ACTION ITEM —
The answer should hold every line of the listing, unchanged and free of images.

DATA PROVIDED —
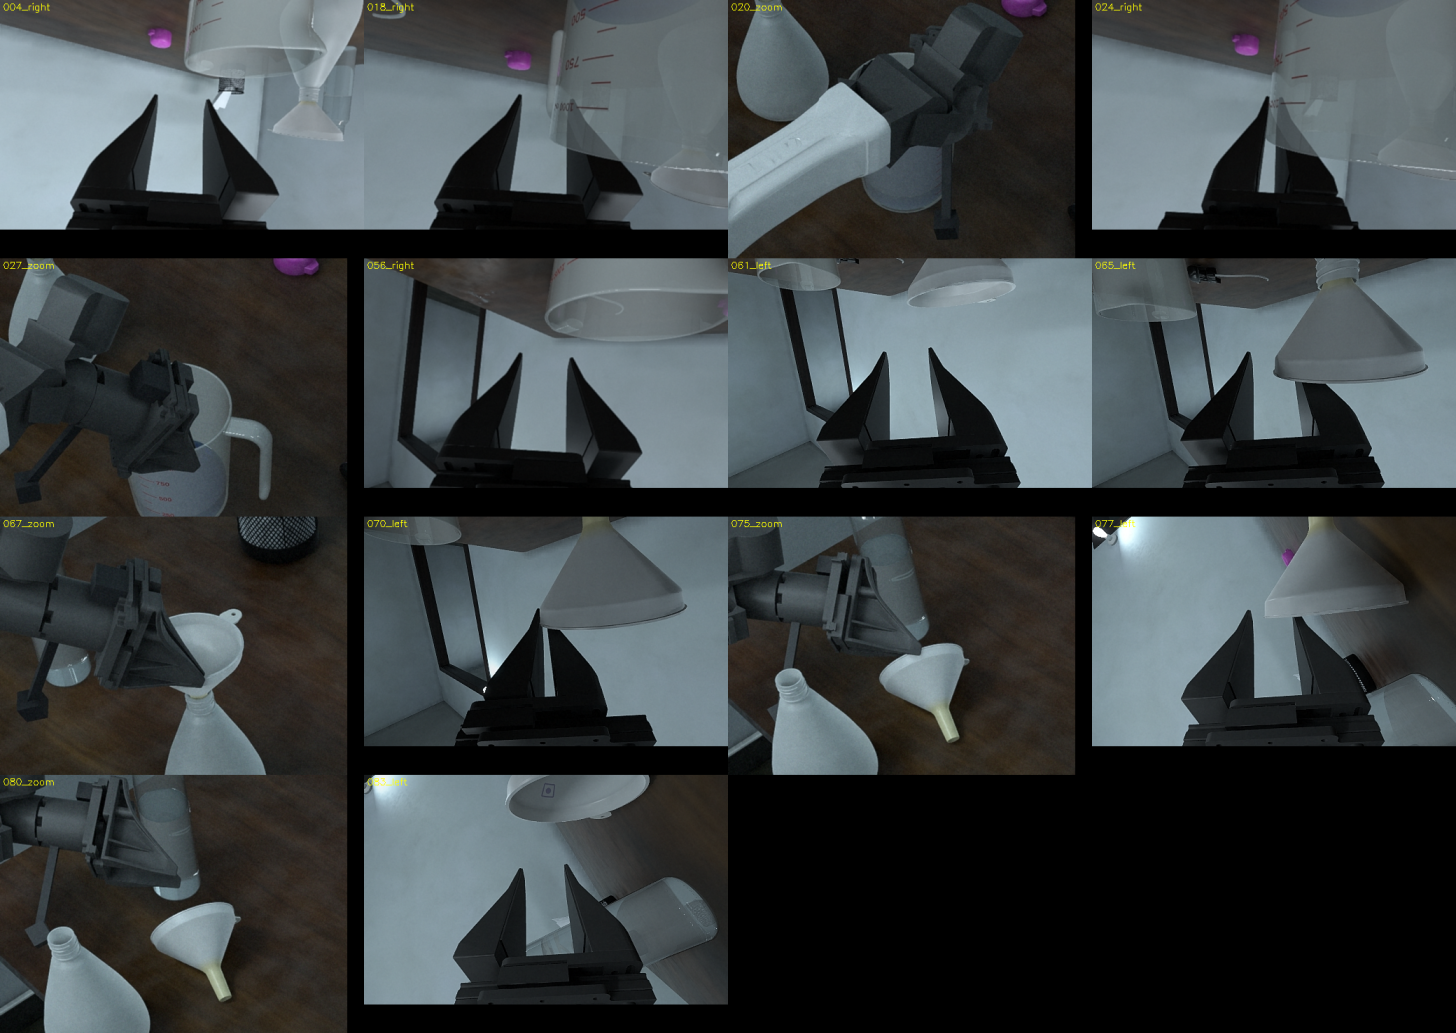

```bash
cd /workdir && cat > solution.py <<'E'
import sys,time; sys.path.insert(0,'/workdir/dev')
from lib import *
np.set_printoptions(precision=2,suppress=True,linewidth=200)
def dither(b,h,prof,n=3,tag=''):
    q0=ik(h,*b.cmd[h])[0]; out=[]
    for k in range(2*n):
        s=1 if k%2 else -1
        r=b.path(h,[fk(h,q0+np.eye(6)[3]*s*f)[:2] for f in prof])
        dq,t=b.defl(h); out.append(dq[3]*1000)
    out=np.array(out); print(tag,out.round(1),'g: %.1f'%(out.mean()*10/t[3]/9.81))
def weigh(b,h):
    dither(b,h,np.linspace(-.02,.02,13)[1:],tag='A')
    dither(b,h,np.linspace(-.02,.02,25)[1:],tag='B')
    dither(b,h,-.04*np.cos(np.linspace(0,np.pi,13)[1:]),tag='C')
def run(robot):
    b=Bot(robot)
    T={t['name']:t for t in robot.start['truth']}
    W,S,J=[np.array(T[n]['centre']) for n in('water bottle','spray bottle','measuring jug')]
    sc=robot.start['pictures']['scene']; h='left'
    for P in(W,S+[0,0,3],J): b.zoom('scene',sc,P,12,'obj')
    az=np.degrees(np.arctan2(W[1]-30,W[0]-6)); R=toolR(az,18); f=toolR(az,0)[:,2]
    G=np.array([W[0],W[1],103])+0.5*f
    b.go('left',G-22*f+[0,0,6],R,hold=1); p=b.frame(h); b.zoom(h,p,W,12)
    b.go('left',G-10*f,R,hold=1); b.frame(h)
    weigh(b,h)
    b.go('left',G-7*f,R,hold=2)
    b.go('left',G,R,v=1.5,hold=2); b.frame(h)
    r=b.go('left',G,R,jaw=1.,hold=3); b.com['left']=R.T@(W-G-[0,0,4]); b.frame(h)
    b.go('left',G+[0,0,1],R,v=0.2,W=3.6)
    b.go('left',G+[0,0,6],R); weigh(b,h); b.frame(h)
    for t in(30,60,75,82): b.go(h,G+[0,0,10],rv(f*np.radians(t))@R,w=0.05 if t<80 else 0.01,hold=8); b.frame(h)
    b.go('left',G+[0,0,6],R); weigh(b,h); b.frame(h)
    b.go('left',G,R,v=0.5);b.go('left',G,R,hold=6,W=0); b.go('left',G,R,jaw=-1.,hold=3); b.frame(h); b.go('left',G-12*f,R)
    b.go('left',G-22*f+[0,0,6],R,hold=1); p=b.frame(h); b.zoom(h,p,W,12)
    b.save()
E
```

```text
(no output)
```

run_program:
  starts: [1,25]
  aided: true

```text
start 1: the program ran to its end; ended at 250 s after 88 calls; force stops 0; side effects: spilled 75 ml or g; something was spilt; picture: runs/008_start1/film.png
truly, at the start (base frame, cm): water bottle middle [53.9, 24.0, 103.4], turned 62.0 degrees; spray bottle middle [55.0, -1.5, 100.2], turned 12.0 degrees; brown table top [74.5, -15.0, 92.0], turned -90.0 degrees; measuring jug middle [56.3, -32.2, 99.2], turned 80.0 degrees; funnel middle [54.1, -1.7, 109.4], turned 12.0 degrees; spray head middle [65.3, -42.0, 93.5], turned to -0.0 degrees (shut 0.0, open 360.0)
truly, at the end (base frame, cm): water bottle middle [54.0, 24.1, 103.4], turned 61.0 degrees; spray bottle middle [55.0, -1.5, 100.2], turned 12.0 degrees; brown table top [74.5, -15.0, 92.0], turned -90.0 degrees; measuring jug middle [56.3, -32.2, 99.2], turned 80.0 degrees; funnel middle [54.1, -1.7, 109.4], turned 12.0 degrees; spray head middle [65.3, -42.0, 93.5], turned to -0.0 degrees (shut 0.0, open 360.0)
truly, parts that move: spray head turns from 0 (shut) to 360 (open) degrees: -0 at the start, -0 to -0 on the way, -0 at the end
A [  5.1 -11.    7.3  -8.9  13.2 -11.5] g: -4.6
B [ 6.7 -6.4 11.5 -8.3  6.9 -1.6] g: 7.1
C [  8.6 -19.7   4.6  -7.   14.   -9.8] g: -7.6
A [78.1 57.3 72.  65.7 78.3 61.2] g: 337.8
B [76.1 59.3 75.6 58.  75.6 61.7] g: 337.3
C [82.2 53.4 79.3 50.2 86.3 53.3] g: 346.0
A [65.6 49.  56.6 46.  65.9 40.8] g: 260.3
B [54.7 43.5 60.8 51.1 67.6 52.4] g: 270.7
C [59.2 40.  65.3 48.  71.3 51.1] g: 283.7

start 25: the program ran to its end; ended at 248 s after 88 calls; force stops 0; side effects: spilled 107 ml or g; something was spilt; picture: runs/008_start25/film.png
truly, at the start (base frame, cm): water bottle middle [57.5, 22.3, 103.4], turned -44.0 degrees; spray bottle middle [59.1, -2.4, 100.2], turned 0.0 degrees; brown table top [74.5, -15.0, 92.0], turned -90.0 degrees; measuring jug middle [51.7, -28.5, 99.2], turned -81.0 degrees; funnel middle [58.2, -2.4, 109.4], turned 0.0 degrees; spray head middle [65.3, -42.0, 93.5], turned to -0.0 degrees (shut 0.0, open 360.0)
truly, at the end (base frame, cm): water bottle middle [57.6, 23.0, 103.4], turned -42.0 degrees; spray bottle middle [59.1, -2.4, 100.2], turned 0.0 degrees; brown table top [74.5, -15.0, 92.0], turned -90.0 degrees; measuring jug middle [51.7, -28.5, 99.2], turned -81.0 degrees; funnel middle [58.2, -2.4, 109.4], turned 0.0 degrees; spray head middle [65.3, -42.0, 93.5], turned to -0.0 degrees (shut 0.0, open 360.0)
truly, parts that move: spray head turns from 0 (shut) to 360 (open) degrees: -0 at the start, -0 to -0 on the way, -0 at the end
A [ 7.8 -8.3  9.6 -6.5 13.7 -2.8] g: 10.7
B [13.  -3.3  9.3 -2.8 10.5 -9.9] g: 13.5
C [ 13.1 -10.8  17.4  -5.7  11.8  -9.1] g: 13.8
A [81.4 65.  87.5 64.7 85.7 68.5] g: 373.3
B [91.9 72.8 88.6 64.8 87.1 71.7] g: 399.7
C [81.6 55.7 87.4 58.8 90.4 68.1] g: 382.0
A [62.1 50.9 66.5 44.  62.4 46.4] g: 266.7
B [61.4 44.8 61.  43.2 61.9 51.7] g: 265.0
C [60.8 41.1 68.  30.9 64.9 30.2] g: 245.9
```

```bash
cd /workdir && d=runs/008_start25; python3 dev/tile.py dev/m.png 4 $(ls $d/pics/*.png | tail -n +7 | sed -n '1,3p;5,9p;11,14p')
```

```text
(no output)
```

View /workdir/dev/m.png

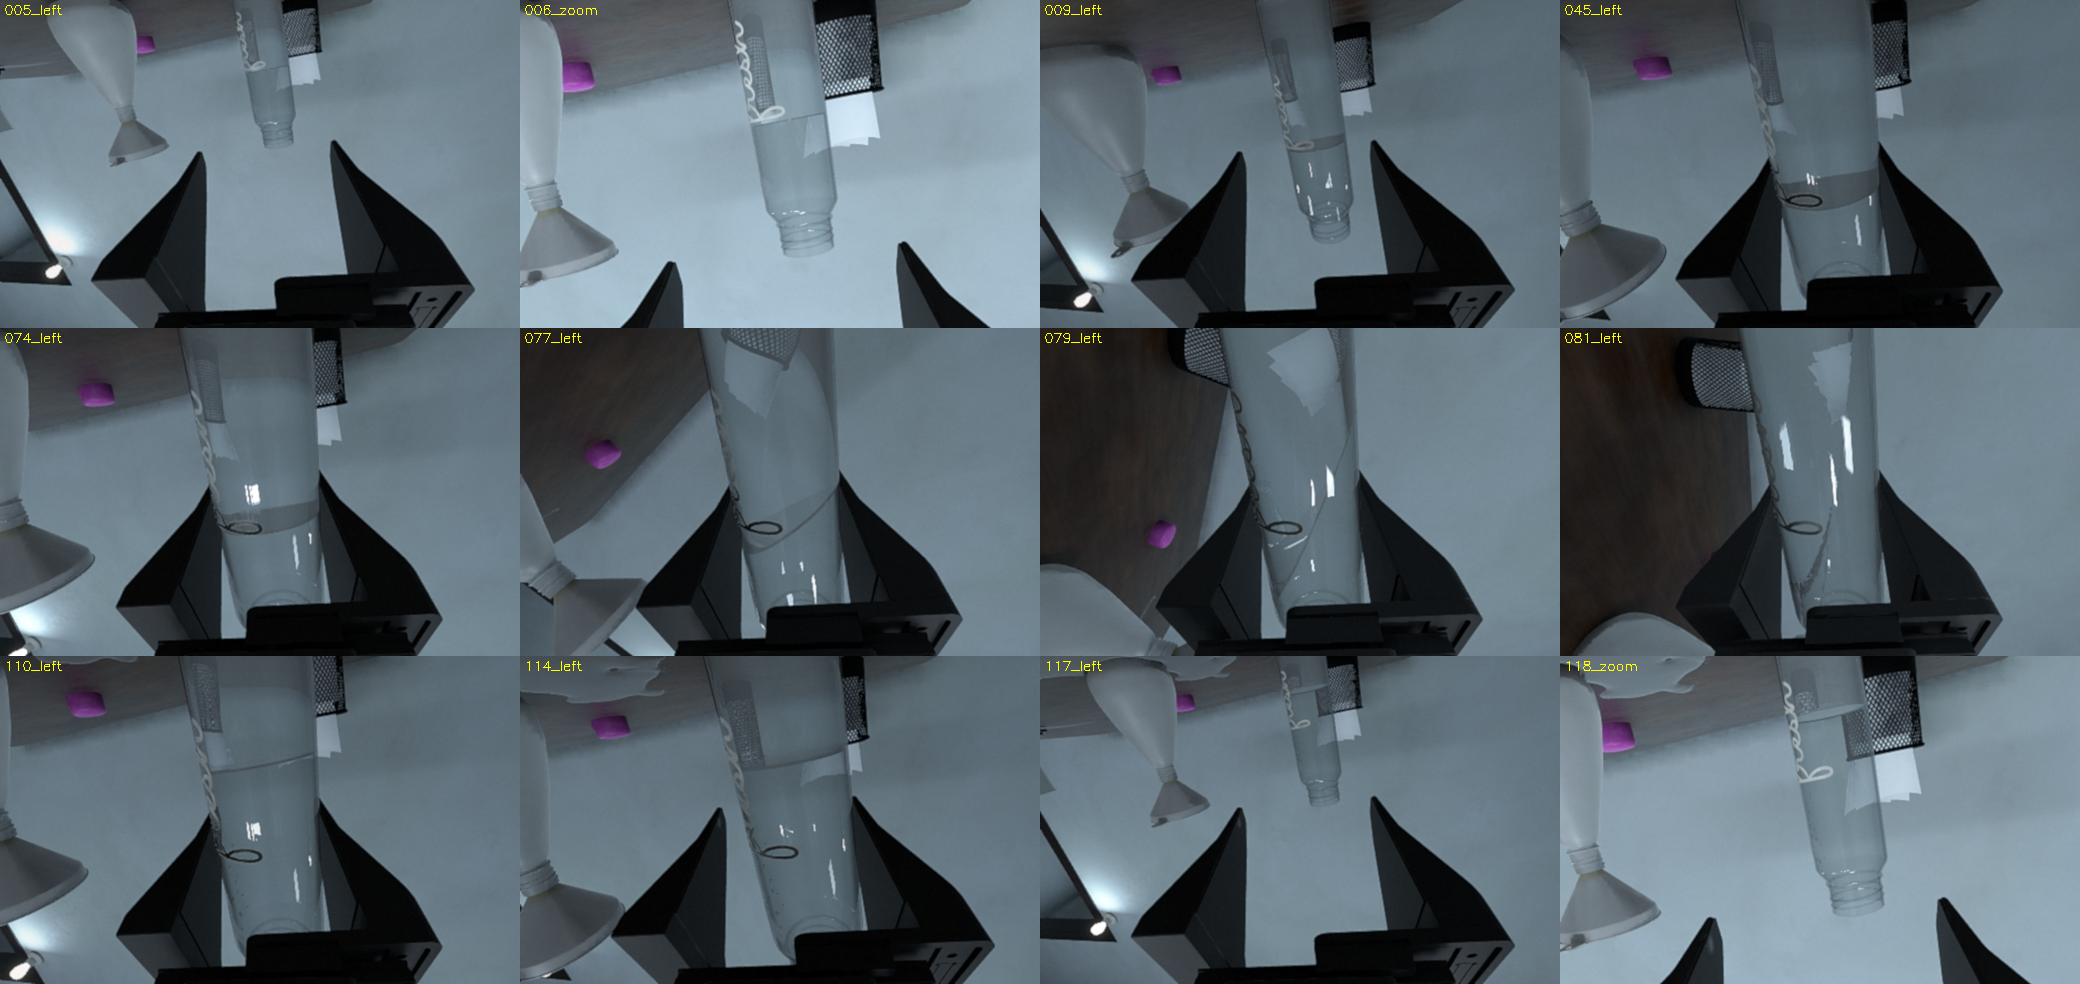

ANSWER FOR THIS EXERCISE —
```bash
cd /workdir && cat > solution.py <<'E'
import sys,time; sys.path.insert(0,'/workdir/dev')
from lib import *
np.set_printoptions(precision=2,suppress=True,linewidth=200)
def dither(b,h,prof,n=3,tag=''):
    q0=ik(h,*b.cmd[h])[0]; out=[]
    for k in range(2*n):
        s=1 if k%2 else -1
        r=b.path(h,[fk(h,q0+np.eye(6)[3]*s*f)[:2] for f in prof])
        dq,t=b.defl(h); out.append(dq[3]*1000)
    out=np.array(out); print(tag,out.round(1),'g: %.1f'%(out.mean()*10/t[3]/9.81))
def weigh(b,h):
    dither(b,h,np.linspace(-.02,.02,13)[1:],tag='A')
    dither(b,h,np.linspace(-.02,.02,25)[1:],tag='B')
    dither(b,h,-.04*np.cos(np.linspace(0,np.pi,13)[1:]),tag='C')
def run(robot):
    b=Bot(robot)
    T={t['name']:t for t in robot.start['truth']}
    W,S,J=[np.array(T[n]['centre']) for n in('water bottle','spray bottle','measuring jug')]
    sc=robot.start['pictures']['scene']; h='left'
    for P in(W,S+[0,0,3],J): b.zoom('scene',sc,P,12,'obj')
    az=np.degrees(np.arctan2(W[1]-30,W[0]-6)); R=toolR(az,18); f=toolR(az,0)[:,2]
    G=np.array([W[0],W[1],103])+0.5*f
    b.go('left',G-22*f+[0,0,6],R,hold=1); p=b.frame(h); b.zoom(h,p,W,12)
    b.go('left',G-10*f,R,hold=1); b.frame(h)
    weigh(b,h)
    b.go('left',G-7*f,R,hold=2)
    b.go('left',G,R,v=1.5,hold=2); b.frame(h)
    r=b.go('left',G,R,jaw=1.,hold=3); b.com['left']=R.T@(W-G-[0,0,4]); b.frame(h)
    b.go('left',G+[0,0,1],R,v=0.2,W=3.6)
    b.go('left',G+[0,0,6],R); weigh(b,h); b.frame(h)
    for t in(30,60,75,82): b.go(h,G+[0,0,10],rv(f*np.radians(t))@R,w=0.05 if t<80 else 0.01,hold=8); b.frame(h)
    b.go('left',G+[0,0,6],R); weigh(b,h); b.frame(h)
    b.go('left',G,R,v=0.5);b.go('left',G,R,hold=6,W=0); b.go('left',G,R,jaw=-1.,hold=3); b.frame(h); b.go('left',G-12*f,R)
    b.go('left',G-22*f+[0,0,6],R,hold=1); p=b.frame(h); b.zoom(h,p,W,12)
    b.save()
E
```

```text
(no output)
```

run_program:
  starts: [1,25]
  aided: true

```text
start 1: the program ran to its end; ended at 250 s after 88 calls; force stops 0; side effects: spilled 75 ml or g; something was spilt; picture: runs/008_start1/film.png
truly, at the start (base frame, cm): water bottle middle [53.9, 24.0, 103.4], turned 62.0 degrees; spray bottle middle [55.0, -1.5, 100.2], turned 12.0 degrees; brown table top [74.5, -15.0, 92.0], turned -90.0 degrees; measuring jug middle [56.3, -32.2, 99.2], turned 80.0 degrees; funnel middle [54.1, -1.7, 109.4], turned 12.0 degrees; spray head middle [65.3, -42.0, 93.5], turned to -0.0 degrees (shut 0.0, open 360.0)
truly, at the end (base frame, cm): water bottle middle [54.0, 24.1, 103.4], turned 61.0 degrees; spray bottle middle [55.0, -1.5, 100.2], turned 12.0 degrees; brown table top [74.5, -15.0, 92.0], turned -90.0 degrees; measuring jug middle [56.3, -32.2, 99.2], turned 80.0 degrees; funnel middle [54.1, -1.7, 109.4], turned 12.0 degrees; spray head middle [65.3, -42.0, 93.5], turned to -0.0 degrees (shut 0.0, open 360.0)
truly, parts that move: spray head turns from 0 (shut) to 360 (open) degrees: -0 at the start, -0 to -0 on the way, -0 at the end
A [  5.1 -11.    7.3  -8.9  13.2 -11.5] g: -4.6
B [ 6.7 -6.4 11.5 -8.3  6.9 -1.6] g: 7.1
C [  8.6 -19.7   4.6  -7.   14.   -9.8] g: -7.6
A [78.1 57.3 72.  65.7 78.3 61.2] g: 337.8
B [76.1 59.3 75.6 58.  75.6 61.7] g: 337.3
C [82.2 53.4 79.3 50.2 86.3 53.3] g: 346.0
A [65.6 49.  56.6 46.  65.9 40.8] g: 260.3
B [54.7 43.5 60.8 51.1 67.6 52.4] g: 270.7
C [59.2 40.  65.3 48.  71.3 51.1] g: 283.7

start 25: the program ran to its end; ended at 248 s after 88 calls; force stops 0; side effects: spilled 107 ml or g; something was spilt; picture: runs/008_start25/film.png
truly, at the start (base frame, cm): water bottle middle [57.5, 22.3, 103.4], turned -44.0 degrees; spray bottle middle [59.1, -2.4, 100.2], turned 0.0 degrees; brown table top [74.5, -15.0, 92.0], turned -90.0 degrees; measuring jug middle [51.7, -28.5, 99.2], turned -81.0 degrees; funnel middle [58.2, -2.4, 109.4], turned 0.0 degrees; spray head middle [65.3, -42.0, 93.5], turned to -0.0 degrees (shut 0.0, open 360.0)
truly, at the end (base frame, cm): water bottle middle [57.6, 23.0, 103.4], turned -42.0 degrees; spray bottle middle [59.1, -2.4, 100.2], turned 0.0 degrees; brown table top [74.5, -15.0, 92.0], turned -90.0 degrees; measuring jug middle [51.7, -28.5, 99.2], turned -81.0 degrees; funnel middle [58.2, -2.4, 109.4], turned 0.0 degrees; spray head middle [65.3, -42.0, 93.5], turned to -0.0 degrees (shut 0.0, open 360.0)
truly, parts that move: spray head turns from 0 (shut) to 360 (open) degrees: -0 at the start, -0 to -0 on the way, -0 at the end
A [ 7.8 -8.3  9.6 -6.5 13.7 -2.8] g: 10.7
B [13.  -3.3  9.3 -2.8 10.5 -9.9] g: 13.5
C [ 13.1 -10.8  17.4  -5.7  11.8  -9.1] g: 13.8
A [81.4 65.  87.5 64.7 85.7 68.5] g: 373.3
B [91.9 72.8 88.6 64.8 87.1 71.7] g: 399.7
C [81.6 55.7 87.4 58.8 90.4 68.1] g: 382.0
A [62.1 50.9 66.5 44.  62.4 46.4] g: 266.7
B [61.4 44.8 61.  43.2 61.9 51.7] g: 265.0
C [60.8 41.1 68.  30.9 64.9 30.2] g: 245.9
```

```bash
cd /workdir && d=runs/008_start25; python3 dev/tile.py dev/m.png 4 $(ls $d/pics/*.png | tail -n +7 | sed -n '1,3p;5,9p;11,14p')
```

```text
(no output)
```

View /workdir/dev/m.png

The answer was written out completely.